El Estado de servicio
Columna de Rafael Caldera «Panorama», escrita para ALA y publicada en El Universal, del 12 de junio de 1985.
El tema de la Reforma del Estado, que ha venido planteándose en los últimos tiempos, ha tomado mayor jerarquía con el nombramiento por el Presidente de la República de una comisión especial para abordarlo. Esta Comisión se reúne en el Palacio de Miraflores y está integrada por numerosas personas, vinculadas a diferentes corrientes políticas y sectores sociales y económicos. Su principal tarea ha de ser la de precisar qué se quiere cuando se habla de reformar al Estado, cuáles son las prioridades para lograrlo y mediante qué recursos y procedimientos. El hecho de que la Constitución esté en su vigésimo quinto año de vigencia, hace la tarea más oportuna y pone sobre la mesa la cuestión de si la reforma estatal supone la modificación del texto de la Carta o, más bien, el desarrollo del gran proyecto político que ella contiene. Parece unánime el criterio de que no se pretende sustituir el Estado que ella diseña por otro diferente, ni de entrar a saco en el ordenamiento constitucional, sino más bien desarrollarlo a plenitud a través de la legislación y la administración, sin que ello excluya la posibilidad de mejorar, a través del sistema de enmiendas, algunas de sus disposiciones.
El Estado que la Constitución regula se ha definido como un Estado de Derecho, un Estado democrático y un Estado social. La población anhela que el régimen de derecho sea cada vez más sincero y cabal, que los mecanismos constitucionales y participativos lo hagan cada vez más democrático y que se realicen en forma dinámica los objetivos de justicia social que se formularon en su establecimiento. Pero hay algo más –y en ello he querido insistir ante la Comisión de Reforma del Estado, al ser invitado a exponerle mis puntos de vista: ese Estado de Derecho, democrático y social es también un Estado de servicio. Ignorar o subestimar este carácter sería cometer un grave error. La vida moderna se complica cada día más, las ciudades y las naciones se componen de millones de personas enlazadas en una tupida red de interdependencias y sometidas a necesidades complicadas que no pueden ser satisfechas sino a través de la organización colectiva.
La seguridad personal y la garantía de los bienes y derechos legítimamente adquiridos, la circulación de las personas y las cosas, las comunicaciones, la educación y la salud, el uso de recursos energéticos para atender los aspectos más elementales de la existencia cotidiana, la defensa y protección del ambiente, el disfrute de las bondades de la naturaleza y hasta la recreación, todo ello depende de la eficiencia con que estos aspectos se atiendan y del acceso que se asegure a todos para participar de ellos sin lesionar a los demás.
Si se repara en las quejas diarias de los gobernados frente a los gobiernos, si se estudian las razones que se oponen a la gobernabilidad de la democracia, si se analizan las motivaciones de la irritación constante de la población en general, se podrá notar que giran en torno a la falta de eficiencia del Estado de servicio.

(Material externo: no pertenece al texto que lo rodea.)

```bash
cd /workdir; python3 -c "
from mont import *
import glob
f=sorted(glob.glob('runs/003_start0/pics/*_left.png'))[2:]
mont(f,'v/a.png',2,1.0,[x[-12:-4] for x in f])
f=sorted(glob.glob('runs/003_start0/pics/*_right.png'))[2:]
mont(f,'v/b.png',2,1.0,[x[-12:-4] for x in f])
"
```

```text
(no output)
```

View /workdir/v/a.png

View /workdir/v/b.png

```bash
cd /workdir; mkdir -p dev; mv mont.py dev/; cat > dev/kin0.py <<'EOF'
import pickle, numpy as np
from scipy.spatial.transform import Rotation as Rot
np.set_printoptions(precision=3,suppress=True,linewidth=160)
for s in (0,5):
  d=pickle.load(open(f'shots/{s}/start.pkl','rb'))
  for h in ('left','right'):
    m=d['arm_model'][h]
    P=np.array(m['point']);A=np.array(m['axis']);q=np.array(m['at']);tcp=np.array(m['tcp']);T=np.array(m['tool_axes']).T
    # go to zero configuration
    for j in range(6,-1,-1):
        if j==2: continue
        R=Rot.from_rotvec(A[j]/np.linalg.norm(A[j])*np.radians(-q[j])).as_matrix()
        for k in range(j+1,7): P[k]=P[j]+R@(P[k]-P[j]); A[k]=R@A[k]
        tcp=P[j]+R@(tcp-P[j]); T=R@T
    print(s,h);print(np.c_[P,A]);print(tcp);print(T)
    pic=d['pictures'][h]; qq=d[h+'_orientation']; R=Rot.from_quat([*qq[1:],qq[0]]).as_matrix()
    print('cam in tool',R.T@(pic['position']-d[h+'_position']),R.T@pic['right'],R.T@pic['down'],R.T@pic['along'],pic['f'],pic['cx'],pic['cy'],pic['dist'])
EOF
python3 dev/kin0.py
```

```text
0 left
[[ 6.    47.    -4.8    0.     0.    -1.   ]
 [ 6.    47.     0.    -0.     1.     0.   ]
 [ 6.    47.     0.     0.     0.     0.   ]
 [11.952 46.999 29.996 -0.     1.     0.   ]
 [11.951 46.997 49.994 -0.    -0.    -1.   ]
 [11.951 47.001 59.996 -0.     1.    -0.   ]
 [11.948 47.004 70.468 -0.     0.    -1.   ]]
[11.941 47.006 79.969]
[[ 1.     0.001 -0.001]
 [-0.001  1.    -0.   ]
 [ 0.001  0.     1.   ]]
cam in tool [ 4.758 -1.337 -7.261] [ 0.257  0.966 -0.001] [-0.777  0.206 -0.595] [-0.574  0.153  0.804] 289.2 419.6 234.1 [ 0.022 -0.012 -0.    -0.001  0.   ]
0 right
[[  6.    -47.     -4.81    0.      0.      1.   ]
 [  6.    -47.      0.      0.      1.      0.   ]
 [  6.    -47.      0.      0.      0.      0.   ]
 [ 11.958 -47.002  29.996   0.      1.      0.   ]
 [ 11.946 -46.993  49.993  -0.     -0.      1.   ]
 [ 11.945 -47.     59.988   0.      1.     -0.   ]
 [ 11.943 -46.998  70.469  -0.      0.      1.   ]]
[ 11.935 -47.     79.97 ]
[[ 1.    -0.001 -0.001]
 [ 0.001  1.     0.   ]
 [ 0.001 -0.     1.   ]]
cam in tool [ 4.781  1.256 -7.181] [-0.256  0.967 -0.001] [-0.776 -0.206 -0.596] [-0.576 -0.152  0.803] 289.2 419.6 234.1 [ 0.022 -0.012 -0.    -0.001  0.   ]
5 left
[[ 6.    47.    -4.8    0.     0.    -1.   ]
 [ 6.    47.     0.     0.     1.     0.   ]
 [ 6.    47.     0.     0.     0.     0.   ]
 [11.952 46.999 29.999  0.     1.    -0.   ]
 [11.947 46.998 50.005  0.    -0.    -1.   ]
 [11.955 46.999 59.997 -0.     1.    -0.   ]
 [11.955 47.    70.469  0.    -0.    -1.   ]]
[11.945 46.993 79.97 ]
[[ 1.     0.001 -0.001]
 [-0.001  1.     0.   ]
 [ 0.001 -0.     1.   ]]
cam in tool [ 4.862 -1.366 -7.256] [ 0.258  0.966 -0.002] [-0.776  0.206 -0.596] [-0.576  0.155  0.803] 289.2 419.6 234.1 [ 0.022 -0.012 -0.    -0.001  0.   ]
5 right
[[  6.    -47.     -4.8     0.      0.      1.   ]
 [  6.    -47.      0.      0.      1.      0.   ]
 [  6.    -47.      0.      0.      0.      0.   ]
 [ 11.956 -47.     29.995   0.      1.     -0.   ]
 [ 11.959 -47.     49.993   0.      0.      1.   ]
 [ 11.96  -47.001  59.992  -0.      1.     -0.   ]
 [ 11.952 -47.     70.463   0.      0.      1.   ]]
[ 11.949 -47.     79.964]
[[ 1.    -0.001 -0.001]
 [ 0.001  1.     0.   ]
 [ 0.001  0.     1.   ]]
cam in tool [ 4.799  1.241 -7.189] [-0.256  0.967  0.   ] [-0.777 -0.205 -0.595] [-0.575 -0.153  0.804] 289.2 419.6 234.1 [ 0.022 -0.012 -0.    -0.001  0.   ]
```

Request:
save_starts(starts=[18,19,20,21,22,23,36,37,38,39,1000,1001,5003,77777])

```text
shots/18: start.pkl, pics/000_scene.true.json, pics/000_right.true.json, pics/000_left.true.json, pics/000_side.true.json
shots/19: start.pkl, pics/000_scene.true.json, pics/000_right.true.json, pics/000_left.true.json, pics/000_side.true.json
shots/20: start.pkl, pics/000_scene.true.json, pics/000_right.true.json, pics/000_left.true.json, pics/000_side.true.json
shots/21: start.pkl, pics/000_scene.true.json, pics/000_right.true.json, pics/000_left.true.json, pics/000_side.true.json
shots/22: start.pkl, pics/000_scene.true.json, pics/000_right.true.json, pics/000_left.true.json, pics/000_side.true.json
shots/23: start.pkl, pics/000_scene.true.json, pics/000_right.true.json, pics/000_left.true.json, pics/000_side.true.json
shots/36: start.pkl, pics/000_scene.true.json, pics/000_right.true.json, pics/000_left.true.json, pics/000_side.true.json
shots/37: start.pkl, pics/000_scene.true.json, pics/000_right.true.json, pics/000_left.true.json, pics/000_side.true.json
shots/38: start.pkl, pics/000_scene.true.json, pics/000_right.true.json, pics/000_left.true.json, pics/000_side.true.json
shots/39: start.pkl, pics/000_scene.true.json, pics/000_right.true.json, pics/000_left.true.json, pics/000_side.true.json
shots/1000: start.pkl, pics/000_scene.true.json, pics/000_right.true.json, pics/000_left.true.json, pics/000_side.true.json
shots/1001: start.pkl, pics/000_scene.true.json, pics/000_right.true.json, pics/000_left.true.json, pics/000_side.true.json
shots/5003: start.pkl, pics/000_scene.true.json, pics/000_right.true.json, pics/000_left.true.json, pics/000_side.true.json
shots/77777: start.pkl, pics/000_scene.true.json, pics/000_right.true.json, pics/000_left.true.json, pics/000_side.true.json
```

Es ella la que lleva a algunos a añorar regímenes totalitarios, supuestamente más eficientes en la prestación de los servicios, que para cada uno constituyen elementos esenciales de la vida diaria y condición indispensable para el progreso.
La teoría política tradicional suele contraponer el Estado-gendarme al Estado-providencia: el primero, responsable solamente del mantenimiento del orden, del cumplimiento de las leyes y de la armónica movilización de sus súbditos; el segundo, hecho cargo de la función paternal de llevar de la mano a todos y cada uno hacia una felicidad dispensada y distribuida por él.
Pero entre el Estado-gendarme y el Estado-providencia ha surgido un fenómeno que se hace cada vez más notorio y es el Estado de servicio. Las disquisiciones filosóficas y las contradicciones ideológicas tienen que ceder ante los imperativos de la realidad. De izquierda o de derecha, liberal o totalitario, el Estado no tiene más remedio que darle prioridad al clamor de los ciudadanos que reclaman el cumplimiento de ese papel insoslayable.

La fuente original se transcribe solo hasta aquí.